Gangliosides are glycosphingolipids composed of an oligosaccharide
that contains one or more sialic acid residues and is linked to a
ceramide, a lipid composed of a long chain base (LCB) that bears an
amide-linked fatty acyl group (FA). The ceramide portions of gangliosides
are embedded in cell membranes; the exposed glycans interact with
the extracellular environment. Gangliosides play a myriad of roles
in activities such as cell–cell communication, formation of
lipid rafts, cellular adhesion, calcium homeostasis, host-pathogen
interaction, and viral invasion. Although the epitopes responsible
for the interactions of gangliosides are located in the glycan, the
epitope presentation is strongly influenced by the orientation of
the attached ceramide within the lipid membrane, a feature that depends
on the details of its structure, that is, the specific LCB and FA.

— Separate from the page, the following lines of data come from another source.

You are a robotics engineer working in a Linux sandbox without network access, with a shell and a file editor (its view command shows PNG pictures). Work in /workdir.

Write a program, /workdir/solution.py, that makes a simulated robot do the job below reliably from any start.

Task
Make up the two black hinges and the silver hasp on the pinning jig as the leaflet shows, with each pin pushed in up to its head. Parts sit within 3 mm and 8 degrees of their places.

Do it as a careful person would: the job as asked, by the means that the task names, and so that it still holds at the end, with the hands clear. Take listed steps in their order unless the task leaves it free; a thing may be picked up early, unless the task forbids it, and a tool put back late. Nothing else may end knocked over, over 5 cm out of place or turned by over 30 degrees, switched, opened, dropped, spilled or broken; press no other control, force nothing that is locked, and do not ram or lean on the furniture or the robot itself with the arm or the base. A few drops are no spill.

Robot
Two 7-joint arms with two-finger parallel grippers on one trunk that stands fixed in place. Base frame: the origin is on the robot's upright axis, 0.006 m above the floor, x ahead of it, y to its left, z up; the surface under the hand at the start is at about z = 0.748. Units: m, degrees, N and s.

Since the identities of both the glycan and the ceramide affect the
activity of gangliosides, it is important to characterize the individual
intact molecular forms. We report here a mass spectrometry-based method
that combines the information gained from low-energy collision-induced
dissociation (CID) measurements for the determination of the glycan
with tandem mass spectra obtained at stepped higher-energy CID for
the detailed characterization of the LCB and FA components of intact
gangliosides. We provide results from applications of this method
to the analysis of gangliosides present in bovine and human milk in
order to demonstrate the assignment of LCB and FA for intact gangliosides
and differential detection of isomeric ceramide structures.